Era l’undici giugno duemila e tredici. L’ultimo giorno di scuola, il fatico e tanto aspettato ultimo giorno era arrivato. Lo avevo atteso tanto ma finalmente era arrivato. Era da una settimana che non mangiavo la cena e il pranzo, o forse di più. Sì decisamente di più. Avevo trascorso un intero anno senza mangiare regolarmente, eppure non mi importava e non mi importava più di  tutte le sofferenze che avevo passato, finalmente avrebbero avuto fine alle quattro e mezza di quel giovedì. Erano trascorse ormai sei ore dal suono squillante della campanella e tutti si stavano dirigendo verso la mensa, compresa me e la mia migliore amica Melanie. Ci eravamo sedute ad un tavolo vuoto. Nessuno ci dava importanza, non ero una cheerleader, né un playmaker. Era una delle tante persone che vivevano nell’ombra, o meglio non sotto i riflettori. Ma questo non mi dispiaceva molto, anche se avrei voluto che qualcuno venisse da me e mi chiedesse ‘ hei ,ti senti bene?’ e io gli avrei mentito comunque, gli avrei risposto ‘ magnificamente’ facendo un sorriso falso per nascondere quello che stavo provando. Rabbia, tristezza e tanta, tanta delusione.
‘ non mangi nulla El?’ mi chiese Melanie addentando la sua pizza
‘no, non ho fame’ dissi guardando il suo cibo impassibile
Lei annuì e continuò a mangiare il suo pasto. Suonò la campanella della mensa. Mancava un’ora, una sola ora e sarei potuta uscire da questo luogo infernale. Centinai di studenti si riversarono nelle uscite per poter accedere alle loro rispettive classi. Guardai l’orario attaccato al mio diario: educazione fisica. La odiavo. Odiavo il modo in cui fossi così maledettamente negata negli sport, mentre le altre mie compagne erano tutte atletiche e non sfiguravano mai in un esercizio. Avevamo indossato la divisa sportiva, dei semplici pantaloncini blu, una t-shirt bianca e delle scarpe da corsa. La professoressa Spice ci aveva radunato nel cortile dicendoci che oggi avremmo fatto la prova di resistenza. Ci allineammo tutti sulla riga bianca che segnava l’inizio del percorso. Fischiò nel suo fischietto metallico e la prova ebbe inizio. Incominciai a correre lentamente per far sì che riuscissi a completare il percorso e vidi molte persone superarmi, normale pensai. Dopo circa venti minuti ero ancora lì che correvo con i miei compagni di classe. Eravamo tutti stanchi e stavamo per completare il percorso.
‘trenta secondi’ urlò la professoressa Spice
Avevo solo più trenta secondi per completare la prova. Aumentai il ritmo. Dovevo farcela. Ormai vedevo il traguardo davanti a me. Stavo per sorpassare la linea del traguardo quando ad un certo punto inciampai e caddi rovinosamente sullo sterrato. Non riuscivo ad alzarmi per il dolore lancinante che proveniva dal mio fianco. Sentii qualcosa di caldo bagnare la mia maglietta. Cercai di alzarmi me non ci riuscii. Ero incredibilmente debole. Mi alzai a sedere sul busto ma caddi di nuovo a terra e sbattei la testa violentemente provocandomi una leggera ferita superficiale. Chiusi gli occhi per il dolore ma li riaprii solo quando fui caricata dentro un ambulanza. 

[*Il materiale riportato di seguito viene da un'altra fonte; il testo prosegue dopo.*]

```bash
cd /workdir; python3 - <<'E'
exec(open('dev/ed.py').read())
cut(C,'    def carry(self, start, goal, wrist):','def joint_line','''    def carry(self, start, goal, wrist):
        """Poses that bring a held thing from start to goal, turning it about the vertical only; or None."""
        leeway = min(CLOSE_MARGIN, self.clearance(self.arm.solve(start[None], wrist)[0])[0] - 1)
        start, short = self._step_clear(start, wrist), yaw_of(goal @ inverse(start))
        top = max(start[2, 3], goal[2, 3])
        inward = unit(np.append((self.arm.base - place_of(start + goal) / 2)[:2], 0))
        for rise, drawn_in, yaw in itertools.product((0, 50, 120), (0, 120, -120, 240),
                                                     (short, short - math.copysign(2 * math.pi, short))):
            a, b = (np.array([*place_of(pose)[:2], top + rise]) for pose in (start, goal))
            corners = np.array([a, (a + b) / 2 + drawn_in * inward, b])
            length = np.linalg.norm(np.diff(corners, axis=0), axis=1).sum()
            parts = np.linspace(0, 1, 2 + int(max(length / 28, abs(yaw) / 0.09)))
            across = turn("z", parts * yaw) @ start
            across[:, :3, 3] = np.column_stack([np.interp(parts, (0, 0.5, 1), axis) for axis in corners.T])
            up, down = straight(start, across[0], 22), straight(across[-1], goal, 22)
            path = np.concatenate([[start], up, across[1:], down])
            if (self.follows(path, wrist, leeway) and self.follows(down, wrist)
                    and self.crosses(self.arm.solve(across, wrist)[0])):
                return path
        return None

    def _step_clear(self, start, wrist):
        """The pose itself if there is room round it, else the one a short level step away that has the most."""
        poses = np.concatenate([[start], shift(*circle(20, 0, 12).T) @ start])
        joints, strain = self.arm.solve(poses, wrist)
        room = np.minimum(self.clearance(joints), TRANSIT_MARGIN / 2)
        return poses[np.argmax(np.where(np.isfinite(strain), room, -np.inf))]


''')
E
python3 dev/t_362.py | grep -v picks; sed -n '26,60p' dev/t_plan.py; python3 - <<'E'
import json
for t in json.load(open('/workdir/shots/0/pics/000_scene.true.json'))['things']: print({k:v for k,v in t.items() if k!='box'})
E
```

                                                                              ***

Sentii il suono di una sirena e strinsi istintivamente le mani in pugni sfregando la pelle contro qualcosa di ruvido, non capivo cosa fosse, così debolmente aprii gli occhi. Non riuscivo a mettere a fuoco le immagini, così cercai di alzarmi a sedermi ma qualcosa mi trattenne. Erano delle cinture. Finalmente mi fu tutto chiaro: ero stata coricata su una barella e le cinture mi tenevano ancorata saldamente ad essa.  All’interno del veicolo non ero sola, c’era un infermiere che avrà avuto si e no vent’anni e Melanie.
‘Mel …’ la chiamai debolmente con un fil di voce
Lei, dapprima seduta su una piccola seggiola, con lo sguardo perso nel vuoto,  si riscosse e mi fece un sorriso forzato. Si avvicinò lentamente, mi prese poi la mano e le diede una lieve stretta come per tranquillizzarmi.
‘sono qui … tranquilla’ mi rispose anche lei, sempre con un fil di voce ma con un tono dolce
‘Mel … dove-dove mi stanno portando?’ chiesi stringendo un po’ la presa sulla sua mano
‘al Saint Hospital’ mi disse lei
‘ma cosa vogliono  farmi?’ chiesi lievemente presa dall’agitazione
Sfortunatamente, l’infermiere chiamando il conducente per farsi aiutare a scaricare la barella, non lasciò il tempo a Melanie di rispondere alla mia domanda. La mia agitazione stava crescendo sempre di più. Entrata nel Saint Hospital un odore di pulito mi penetrò nelle narici e vidi una moltitudine di dottori, chirurghi e infermiere fare avanti e indietro per i corridoi. Sorrisi. A quanto pare anche loro provano emozioni. Mi portarono in una camera bene illuminata, i muri erano tinteggiati di un bianco puro e dello stesso colore erano le lenzuola dei letti. Non so perché, ma mi trasmise una sensazione di tranquillità, come se quando fossi entrata le preoccupazioni e l’ansia fossero rimaste fuori da quella porta ormai oltrepassata. Delle infermiere mi aiutarono a cambiarmi e  mi curarono le ferite riportate sul fianco sinistro e alla testa. Mi misero delle bende e le fermarono con del nastro medico. Quando toccarono inavvertitamente il livido che avevo vicino all’anca gemetti di dolore. Era un livido molto esteso e non aveva un colore molto rassicurante: un viola decisamente acceso. Quando videro sporgere le vertebre della mia spina dorsale dalla mia pelle diafana sussultarono e si lanciarono uno sguardo. All’interno della stanza illuminata entrò un uomo alto con degli occhiali dalle lenti tonde e con addosso un camice bianco, stava per venire a parlarmi ma venne fermato dalle due infermiere che mi avevano precedentemente medicato. Conversarono per pochi minuti e mi lanciarono ripetutamente piccolo rapide occhiate. Si diresse verso di me con in mano una cartelle medica.
‘Montgomer? Montgomer Elay?’ mi chiese esaminando una serie di documenti
‘s-si .. Elay è il mio nome’ risposi balbettando
‘da quanto mi detto la tua insegnante hai fatto un bel volo, mhm?’
Annuii in segno di risposta. ‘ le infermiere mi hanno parlato della sua situazione’ disse alzando lo sguardo e rivolgendolo verso di me
‘la m-mia situazione?’ chiesi insicura
‘sì Elay. La sua situazione.’
‘e quale sarebbe?’ dissi deglutendo a fatica la saliva che mi si era bloccata in gola
‘ha mai sentito parlare dell’anoressia, signorina Montgomer?’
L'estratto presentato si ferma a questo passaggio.